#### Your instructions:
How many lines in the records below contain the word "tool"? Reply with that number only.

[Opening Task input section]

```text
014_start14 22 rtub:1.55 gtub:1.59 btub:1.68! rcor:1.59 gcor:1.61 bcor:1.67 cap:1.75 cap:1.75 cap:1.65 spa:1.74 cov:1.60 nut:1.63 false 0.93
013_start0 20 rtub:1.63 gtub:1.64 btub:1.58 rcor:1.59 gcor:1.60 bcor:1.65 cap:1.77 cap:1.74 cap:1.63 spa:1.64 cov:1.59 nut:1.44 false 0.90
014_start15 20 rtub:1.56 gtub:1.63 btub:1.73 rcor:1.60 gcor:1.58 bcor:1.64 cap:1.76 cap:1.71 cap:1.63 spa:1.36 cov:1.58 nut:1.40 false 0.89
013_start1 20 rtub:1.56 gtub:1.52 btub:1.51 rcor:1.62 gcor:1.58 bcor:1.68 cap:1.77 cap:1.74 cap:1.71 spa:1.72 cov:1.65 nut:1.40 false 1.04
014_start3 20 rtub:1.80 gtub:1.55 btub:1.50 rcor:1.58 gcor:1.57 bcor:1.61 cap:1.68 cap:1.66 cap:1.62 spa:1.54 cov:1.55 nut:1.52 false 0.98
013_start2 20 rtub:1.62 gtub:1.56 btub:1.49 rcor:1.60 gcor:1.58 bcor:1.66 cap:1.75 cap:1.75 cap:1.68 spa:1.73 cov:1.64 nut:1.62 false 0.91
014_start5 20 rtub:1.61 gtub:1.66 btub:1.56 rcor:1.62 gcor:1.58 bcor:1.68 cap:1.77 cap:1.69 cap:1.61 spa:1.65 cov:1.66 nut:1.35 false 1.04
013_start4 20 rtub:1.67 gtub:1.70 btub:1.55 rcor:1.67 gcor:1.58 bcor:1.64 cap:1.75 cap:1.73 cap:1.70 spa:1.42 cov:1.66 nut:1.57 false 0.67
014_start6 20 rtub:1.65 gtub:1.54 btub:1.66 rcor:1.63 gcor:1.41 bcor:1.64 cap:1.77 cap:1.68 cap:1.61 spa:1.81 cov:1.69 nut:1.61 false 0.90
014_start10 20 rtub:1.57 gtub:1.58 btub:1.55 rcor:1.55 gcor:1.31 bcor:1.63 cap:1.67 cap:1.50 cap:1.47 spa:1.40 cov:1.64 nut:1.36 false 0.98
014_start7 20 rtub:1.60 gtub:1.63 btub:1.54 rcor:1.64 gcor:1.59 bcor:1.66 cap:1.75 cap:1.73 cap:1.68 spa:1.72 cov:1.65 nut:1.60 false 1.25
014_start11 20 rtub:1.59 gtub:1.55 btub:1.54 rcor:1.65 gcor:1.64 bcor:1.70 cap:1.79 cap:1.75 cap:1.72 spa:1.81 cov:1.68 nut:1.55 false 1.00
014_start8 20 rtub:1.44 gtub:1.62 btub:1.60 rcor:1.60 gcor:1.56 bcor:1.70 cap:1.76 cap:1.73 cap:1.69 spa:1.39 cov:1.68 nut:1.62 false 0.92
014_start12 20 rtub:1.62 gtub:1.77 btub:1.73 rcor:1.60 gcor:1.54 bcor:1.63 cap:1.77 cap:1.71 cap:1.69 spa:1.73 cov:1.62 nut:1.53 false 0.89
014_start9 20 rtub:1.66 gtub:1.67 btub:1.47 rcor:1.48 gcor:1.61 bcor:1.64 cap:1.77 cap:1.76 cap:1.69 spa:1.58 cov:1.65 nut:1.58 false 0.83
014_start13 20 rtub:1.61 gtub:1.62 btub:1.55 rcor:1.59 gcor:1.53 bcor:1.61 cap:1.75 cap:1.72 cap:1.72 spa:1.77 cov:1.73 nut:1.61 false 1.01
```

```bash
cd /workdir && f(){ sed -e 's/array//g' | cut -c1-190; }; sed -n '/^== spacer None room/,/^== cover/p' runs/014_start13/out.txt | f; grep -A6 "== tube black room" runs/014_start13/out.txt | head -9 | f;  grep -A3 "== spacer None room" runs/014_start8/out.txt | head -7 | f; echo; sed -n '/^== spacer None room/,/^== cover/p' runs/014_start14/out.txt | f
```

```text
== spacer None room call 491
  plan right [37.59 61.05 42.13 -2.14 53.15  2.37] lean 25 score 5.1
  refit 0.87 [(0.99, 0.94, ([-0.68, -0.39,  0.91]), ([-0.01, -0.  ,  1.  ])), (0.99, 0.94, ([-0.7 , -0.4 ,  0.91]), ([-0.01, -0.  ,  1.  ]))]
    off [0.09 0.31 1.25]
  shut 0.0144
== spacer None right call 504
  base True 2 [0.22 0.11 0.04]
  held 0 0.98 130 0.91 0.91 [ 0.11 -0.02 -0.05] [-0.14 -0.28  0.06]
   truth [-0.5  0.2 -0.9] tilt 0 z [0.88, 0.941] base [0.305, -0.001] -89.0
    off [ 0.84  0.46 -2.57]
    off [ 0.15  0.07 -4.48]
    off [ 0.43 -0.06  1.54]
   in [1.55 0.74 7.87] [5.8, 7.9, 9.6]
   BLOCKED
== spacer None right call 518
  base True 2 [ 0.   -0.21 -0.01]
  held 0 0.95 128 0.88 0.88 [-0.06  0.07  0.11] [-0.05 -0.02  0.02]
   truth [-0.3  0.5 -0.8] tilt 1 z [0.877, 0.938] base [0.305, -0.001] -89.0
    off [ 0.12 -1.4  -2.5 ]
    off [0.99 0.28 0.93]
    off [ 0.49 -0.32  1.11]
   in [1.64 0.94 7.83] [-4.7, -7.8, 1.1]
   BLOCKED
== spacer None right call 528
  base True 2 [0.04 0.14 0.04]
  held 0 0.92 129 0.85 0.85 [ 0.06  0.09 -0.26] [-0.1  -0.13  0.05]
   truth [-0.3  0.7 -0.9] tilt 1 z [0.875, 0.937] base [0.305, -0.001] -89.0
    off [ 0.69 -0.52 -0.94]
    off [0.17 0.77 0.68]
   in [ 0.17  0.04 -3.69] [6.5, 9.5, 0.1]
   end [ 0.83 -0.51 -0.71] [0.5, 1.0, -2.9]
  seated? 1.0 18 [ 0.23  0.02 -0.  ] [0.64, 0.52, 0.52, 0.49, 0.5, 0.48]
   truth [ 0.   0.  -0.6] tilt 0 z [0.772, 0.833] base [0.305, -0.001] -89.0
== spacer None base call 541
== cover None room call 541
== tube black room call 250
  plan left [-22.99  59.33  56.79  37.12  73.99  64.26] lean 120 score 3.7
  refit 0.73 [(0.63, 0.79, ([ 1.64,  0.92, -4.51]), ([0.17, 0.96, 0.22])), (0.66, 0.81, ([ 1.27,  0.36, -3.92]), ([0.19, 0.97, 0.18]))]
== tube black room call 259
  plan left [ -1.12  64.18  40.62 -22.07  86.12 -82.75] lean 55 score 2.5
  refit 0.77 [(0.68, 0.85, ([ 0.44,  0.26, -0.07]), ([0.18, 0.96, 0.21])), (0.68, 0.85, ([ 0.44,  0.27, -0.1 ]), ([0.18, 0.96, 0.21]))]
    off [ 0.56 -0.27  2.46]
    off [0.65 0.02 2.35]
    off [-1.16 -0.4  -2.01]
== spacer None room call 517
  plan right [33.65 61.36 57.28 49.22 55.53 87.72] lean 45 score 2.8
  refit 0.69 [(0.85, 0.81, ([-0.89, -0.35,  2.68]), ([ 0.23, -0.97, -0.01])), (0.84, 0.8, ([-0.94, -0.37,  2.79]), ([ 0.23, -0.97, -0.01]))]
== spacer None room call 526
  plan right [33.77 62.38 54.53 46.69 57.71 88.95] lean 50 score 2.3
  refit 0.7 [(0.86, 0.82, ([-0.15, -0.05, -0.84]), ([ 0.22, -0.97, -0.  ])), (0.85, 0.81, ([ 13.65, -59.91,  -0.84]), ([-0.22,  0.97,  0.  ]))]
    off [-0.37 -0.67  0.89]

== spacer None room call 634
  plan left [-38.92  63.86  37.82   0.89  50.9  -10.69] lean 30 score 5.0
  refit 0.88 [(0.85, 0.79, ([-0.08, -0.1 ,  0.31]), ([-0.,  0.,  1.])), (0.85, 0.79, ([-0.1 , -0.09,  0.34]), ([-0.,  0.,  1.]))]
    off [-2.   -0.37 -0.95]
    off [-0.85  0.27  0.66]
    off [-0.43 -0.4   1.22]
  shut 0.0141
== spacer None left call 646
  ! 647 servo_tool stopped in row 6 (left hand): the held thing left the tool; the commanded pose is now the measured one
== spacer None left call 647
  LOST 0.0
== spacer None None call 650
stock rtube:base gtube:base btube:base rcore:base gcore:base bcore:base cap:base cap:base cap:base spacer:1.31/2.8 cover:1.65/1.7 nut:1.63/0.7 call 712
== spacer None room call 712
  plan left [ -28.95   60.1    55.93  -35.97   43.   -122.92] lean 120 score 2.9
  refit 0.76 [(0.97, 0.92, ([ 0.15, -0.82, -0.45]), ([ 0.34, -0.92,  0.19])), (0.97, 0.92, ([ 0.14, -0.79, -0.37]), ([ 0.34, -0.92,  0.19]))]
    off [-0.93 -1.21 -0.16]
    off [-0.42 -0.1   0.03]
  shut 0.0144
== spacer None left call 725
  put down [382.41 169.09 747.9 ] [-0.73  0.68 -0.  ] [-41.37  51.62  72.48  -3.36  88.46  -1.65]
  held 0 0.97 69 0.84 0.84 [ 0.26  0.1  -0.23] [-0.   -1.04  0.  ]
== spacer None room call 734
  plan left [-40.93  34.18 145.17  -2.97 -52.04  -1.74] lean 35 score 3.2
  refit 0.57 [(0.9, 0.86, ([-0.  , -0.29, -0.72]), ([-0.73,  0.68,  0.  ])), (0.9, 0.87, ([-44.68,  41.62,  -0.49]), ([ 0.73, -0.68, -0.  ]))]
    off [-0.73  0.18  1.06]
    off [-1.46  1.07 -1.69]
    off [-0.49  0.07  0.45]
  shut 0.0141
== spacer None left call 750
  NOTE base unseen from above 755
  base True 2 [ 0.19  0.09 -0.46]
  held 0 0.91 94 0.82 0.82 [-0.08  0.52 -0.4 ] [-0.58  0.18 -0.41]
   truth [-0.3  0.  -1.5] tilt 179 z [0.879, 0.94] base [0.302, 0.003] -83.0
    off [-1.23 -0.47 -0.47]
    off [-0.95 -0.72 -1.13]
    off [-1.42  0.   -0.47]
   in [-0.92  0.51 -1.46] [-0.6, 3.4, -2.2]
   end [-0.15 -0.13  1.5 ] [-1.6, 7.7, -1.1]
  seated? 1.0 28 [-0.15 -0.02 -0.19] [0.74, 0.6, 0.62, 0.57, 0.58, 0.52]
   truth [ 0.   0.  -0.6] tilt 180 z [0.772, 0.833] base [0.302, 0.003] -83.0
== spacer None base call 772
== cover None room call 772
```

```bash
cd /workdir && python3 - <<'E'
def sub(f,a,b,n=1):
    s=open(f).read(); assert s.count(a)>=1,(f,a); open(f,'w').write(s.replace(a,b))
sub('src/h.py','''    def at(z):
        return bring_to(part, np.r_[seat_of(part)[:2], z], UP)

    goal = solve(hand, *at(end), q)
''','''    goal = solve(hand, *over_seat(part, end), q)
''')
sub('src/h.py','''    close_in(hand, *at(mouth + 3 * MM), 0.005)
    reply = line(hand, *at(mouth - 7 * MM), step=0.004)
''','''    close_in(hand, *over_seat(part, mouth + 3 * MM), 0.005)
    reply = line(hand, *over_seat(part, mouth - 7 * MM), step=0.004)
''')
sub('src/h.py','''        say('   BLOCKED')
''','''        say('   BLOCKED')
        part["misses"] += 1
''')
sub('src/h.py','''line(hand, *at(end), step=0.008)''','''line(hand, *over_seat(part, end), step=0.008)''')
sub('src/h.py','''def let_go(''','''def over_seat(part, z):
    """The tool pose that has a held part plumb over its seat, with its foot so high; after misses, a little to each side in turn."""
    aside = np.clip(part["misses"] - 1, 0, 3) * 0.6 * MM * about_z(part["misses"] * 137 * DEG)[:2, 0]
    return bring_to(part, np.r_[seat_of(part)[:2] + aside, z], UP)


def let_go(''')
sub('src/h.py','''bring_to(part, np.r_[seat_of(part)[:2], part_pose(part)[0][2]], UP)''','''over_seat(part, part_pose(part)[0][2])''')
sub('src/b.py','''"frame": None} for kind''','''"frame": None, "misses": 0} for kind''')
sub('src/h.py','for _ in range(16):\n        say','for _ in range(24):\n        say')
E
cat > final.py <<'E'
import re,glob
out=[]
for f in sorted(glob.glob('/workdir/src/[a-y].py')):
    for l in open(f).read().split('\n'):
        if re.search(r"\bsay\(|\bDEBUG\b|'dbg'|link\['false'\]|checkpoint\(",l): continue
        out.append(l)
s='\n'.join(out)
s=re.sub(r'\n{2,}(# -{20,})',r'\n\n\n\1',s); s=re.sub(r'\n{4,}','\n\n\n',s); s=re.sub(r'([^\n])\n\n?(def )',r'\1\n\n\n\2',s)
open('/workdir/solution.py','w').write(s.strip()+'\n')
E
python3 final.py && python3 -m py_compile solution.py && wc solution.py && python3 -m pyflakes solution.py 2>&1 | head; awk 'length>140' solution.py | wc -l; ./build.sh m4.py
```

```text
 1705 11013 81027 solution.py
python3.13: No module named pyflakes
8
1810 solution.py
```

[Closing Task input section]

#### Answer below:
2